The light sensor on a digital camera also sees RGB coloring schemes and comes in two varieties: Complimentary Metal Oxide Semiconductor (CMOS), and Charge-Coupled Device (CCD). This sensor has as many ‘photosites’ as your camera has pixels. The greater the number of pixels, the better the image quality.
Lighting plays a key role in the quality of a photo as you, the photographer, want a colorful, crisp, clear image with lots of depth of field. After all, a photo is nothing more than captured photons put into print media. You’re in charge of the intensity of light in your picture through the triangle: ISO, f-stop, and shutter speed.
Through these three settings, you may control the amount of ambient or added light that the camera ‘sees’ and records. After all, the camera records mostly reflected light off of the subject(s)…. That’s why you see them in the first place. In the odd case… you may be shooting into the sunlight and record direct sun itself as a component of your photo.

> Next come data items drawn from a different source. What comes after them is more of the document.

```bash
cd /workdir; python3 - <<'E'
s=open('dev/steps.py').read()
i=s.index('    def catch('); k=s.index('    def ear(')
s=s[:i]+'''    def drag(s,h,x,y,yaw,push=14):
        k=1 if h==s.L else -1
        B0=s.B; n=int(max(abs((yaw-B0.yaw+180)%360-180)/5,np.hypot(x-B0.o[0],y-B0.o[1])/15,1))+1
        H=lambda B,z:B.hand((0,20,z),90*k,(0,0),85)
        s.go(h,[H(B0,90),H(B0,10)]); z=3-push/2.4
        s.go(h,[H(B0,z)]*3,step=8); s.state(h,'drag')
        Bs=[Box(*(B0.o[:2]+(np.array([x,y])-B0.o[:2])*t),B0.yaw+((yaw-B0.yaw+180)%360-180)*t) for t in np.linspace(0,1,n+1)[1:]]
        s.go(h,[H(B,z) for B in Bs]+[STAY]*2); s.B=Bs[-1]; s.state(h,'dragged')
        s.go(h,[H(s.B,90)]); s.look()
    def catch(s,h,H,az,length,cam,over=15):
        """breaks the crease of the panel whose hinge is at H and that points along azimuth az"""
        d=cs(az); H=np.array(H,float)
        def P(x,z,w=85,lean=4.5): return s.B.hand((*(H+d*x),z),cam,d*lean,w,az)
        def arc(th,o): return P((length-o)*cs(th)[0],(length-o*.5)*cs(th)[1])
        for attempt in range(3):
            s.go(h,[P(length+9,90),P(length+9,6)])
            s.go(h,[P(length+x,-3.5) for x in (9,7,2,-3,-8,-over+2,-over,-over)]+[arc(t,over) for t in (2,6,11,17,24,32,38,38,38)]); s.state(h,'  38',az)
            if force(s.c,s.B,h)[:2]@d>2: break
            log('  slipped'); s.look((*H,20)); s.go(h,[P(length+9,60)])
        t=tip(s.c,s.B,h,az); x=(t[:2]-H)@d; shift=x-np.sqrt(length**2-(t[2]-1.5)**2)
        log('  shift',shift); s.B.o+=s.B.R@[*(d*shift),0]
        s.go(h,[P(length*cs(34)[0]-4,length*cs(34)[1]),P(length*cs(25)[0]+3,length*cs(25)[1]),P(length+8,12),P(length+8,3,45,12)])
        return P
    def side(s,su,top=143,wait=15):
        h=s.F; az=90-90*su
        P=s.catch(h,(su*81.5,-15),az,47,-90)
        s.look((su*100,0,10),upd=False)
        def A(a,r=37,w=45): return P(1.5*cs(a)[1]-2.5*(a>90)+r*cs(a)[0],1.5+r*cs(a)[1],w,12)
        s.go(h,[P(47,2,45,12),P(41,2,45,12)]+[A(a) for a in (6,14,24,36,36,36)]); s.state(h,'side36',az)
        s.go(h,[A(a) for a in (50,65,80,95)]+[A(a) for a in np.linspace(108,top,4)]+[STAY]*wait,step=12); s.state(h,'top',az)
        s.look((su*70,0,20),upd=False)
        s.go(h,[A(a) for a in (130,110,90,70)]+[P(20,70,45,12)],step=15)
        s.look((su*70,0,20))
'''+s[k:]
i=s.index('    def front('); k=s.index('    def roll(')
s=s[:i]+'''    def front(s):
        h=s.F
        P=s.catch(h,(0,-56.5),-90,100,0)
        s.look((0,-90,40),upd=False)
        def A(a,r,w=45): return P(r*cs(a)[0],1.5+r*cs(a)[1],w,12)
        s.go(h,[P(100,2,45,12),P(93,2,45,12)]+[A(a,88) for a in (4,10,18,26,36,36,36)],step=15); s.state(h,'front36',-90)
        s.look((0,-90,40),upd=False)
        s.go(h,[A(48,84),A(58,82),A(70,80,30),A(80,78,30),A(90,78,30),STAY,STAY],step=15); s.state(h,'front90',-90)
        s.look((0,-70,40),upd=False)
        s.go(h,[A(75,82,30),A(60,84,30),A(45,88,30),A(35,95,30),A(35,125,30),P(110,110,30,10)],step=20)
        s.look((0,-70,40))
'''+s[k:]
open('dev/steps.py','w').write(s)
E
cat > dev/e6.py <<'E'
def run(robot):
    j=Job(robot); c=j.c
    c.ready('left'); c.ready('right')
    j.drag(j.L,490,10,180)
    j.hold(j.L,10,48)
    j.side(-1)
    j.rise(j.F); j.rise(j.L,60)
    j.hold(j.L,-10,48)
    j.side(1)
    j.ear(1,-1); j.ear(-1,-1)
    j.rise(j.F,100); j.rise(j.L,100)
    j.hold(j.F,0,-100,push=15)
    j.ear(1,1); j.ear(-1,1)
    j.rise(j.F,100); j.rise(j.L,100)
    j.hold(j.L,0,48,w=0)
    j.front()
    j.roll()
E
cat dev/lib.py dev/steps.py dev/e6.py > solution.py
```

Ambient light may be direct or reflected onto your subject, just as added light may be direct or reflected onto your subject. You can use any means of reflector you see fit, not just commercially available photographic reflectors. Think outside of the box and use a T-shirt, colored construction paper, or anything colored to add a tinge of different shading to your photograph. Just remember when it comes to wavelength of color, the shorter the wavelength, the hotter it will get. Hence Red is cooler than Blue.
If your pictures are ‘cold’ or ‘hot’ you will have added an element of interest that may be symbolically linked to a passionate romance, or even the cooling of your heals. To control the light balance in your photos, you may use the white balance feature on your SLR to adjust the light for many situations:
- Daylight
- counteracts the harsh yellow prominent in sunlight
- Tugsten
- adds blue to correct to white
- Auto White
- provides balance and cleans the photo to white
- Flourescent
- negates green in photo
- Cloudy day
- good for overcast days
- warms the scene
- bit warmer than daylight
Digital cameras have a tool that is useful for checking color saturation, or clipping, called a histogram. The histogram profile should normally be centered,not bulky to the left or right, and definitely not clipped at the top. In the photo below is a photograph I have taken with my camera, depicted within is the relevant histogram. As you can see, the bulk of the data is centered fairly well with one spike off towards the red end of the spectrum and it is definitely cropped because of being too bright. This is a frontal shot of the rising sun without filters, but possible because of the smoke in the air. Looking closely, you will see the black dot near the centre of the image… This shows areas that are cropped or have fully saturated the sensors.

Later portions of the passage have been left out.